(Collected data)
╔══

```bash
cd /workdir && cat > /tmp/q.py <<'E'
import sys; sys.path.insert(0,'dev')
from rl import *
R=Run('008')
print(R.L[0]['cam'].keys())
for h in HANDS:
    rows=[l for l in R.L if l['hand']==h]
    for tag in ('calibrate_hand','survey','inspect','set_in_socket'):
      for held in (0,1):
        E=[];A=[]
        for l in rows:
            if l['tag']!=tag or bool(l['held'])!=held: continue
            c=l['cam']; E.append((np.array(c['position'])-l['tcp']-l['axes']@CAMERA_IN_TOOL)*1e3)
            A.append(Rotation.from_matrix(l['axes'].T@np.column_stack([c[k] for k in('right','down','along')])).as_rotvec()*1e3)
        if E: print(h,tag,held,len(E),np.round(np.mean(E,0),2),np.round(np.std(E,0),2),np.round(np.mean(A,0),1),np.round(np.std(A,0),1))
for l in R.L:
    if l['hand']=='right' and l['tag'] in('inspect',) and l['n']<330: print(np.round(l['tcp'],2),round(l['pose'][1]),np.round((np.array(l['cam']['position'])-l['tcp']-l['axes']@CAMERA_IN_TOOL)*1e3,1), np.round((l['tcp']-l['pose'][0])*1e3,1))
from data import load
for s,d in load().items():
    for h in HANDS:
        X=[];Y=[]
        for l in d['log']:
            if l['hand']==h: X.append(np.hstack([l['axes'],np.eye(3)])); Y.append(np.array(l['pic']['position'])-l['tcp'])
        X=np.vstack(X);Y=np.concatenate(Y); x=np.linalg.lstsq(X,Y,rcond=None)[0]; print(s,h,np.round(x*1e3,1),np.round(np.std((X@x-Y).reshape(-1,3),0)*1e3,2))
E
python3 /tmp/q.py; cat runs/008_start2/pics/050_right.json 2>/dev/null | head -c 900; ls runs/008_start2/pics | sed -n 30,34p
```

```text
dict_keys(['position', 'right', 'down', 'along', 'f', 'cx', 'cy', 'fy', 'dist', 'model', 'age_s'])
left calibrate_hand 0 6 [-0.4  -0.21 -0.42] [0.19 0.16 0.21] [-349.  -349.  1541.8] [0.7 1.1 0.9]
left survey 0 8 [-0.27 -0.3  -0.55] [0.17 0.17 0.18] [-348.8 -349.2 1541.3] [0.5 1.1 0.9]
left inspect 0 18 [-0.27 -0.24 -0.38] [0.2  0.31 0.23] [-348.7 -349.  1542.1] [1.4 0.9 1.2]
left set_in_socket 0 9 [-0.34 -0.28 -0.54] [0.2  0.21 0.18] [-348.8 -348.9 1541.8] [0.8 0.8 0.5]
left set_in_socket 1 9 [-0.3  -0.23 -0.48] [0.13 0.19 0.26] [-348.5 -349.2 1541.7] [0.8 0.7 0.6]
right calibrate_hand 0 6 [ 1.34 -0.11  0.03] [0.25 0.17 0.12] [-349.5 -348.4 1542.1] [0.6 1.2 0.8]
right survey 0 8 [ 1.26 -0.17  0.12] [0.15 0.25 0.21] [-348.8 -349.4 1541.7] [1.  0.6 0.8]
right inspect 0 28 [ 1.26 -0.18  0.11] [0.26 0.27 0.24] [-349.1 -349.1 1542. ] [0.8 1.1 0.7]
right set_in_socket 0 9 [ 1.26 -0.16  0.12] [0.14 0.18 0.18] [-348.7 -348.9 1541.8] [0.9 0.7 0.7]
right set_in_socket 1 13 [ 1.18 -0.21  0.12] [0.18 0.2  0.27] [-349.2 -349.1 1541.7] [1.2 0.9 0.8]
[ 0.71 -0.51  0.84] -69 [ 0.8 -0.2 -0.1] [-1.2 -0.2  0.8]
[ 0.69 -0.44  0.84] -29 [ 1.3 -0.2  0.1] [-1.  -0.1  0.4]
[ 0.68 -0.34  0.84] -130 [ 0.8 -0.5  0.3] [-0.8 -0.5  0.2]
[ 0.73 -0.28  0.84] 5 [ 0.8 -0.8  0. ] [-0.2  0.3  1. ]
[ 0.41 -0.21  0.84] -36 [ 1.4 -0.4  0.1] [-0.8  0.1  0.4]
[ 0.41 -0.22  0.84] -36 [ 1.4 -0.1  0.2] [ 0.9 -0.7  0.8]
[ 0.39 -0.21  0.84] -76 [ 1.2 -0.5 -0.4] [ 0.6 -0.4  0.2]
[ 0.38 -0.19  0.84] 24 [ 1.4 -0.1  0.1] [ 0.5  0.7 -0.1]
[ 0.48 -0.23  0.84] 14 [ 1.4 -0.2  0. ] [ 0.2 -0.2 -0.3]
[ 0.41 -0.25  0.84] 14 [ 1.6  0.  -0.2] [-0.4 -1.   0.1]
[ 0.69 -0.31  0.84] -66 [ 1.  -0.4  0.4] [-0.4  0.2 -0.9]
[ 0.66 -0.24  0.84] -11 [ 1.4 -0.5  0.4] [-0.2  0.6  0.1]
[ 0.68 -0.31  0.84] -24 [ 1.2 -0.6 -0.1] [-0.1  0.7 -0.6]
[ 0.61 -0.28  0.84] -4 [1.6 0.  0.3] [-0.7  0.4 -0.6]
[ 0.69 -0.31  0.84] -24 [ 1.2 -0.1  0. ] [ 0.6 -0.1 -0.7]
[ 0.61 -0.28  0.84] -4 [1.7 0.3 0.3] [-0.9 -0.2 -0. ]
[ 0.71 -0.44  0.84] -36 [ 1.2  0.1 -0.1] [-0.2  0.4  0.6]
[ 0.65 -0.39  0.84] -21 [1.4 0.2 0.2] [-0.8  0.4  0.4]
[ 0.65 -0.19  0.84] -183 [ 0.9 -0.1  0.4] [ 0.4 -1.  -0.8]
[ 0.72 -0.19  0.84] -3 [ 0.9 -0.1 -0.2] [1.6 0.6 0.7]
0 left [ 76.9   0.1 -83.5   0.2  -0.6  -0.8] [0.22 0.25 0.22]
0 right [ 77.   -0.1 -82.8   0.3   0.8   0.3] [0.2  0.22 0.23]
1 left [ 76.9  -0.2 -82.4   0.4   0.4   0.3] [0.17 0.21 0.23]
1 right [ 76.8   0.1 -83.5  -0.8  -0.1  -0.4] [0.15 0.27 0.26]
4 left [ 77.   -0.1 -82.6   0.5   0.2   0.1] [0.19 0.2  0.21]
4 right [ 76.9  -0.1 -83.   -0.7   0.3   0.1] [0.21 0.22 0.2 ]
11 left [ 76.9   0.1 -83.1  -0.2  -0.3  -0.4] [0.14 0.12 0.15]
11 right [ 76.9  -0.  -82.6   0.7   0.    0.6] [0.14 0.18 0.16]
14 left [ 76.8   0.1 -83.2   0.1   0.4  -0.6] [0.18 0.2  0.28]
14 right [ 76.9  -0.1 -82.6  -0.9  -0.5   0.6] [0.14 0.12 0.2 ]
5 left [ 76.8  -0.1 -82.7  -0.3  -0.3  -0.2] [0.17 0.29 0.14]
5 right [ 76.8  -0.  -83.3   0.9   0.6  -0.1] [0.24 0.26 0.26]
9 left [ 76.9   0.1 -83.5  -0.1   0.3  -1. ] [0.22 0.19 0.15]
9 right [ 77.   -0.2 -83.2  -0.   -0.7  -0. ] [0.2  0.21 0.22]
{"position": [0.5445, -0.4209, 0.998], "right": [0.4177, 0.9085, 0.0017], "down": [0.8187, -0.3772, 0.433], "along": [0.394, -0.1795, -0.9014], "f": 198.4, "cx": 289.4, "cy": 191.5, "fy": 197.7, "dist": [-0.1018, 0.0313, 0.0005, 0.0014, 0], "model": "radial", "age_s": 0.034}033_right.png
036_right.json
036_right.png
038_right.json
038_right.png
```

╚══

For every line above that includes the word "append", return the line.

            c=l['cam']; E.append((np.array(c['position'])-l['tcp']-l['axes']@CAMERA_IN_TOOL)*1e3)
            A.append(Rotation.from_matrix(l['axes'].T@np.column_stack([c[k] for k in('right','down','along')])).as_rotvec()*1e3)
            if l['hand']==h: X.append(np.hstack([l['axes'],np.eye(3)])); Y.append(np.array(l['pic']['position'])-l['tcp'])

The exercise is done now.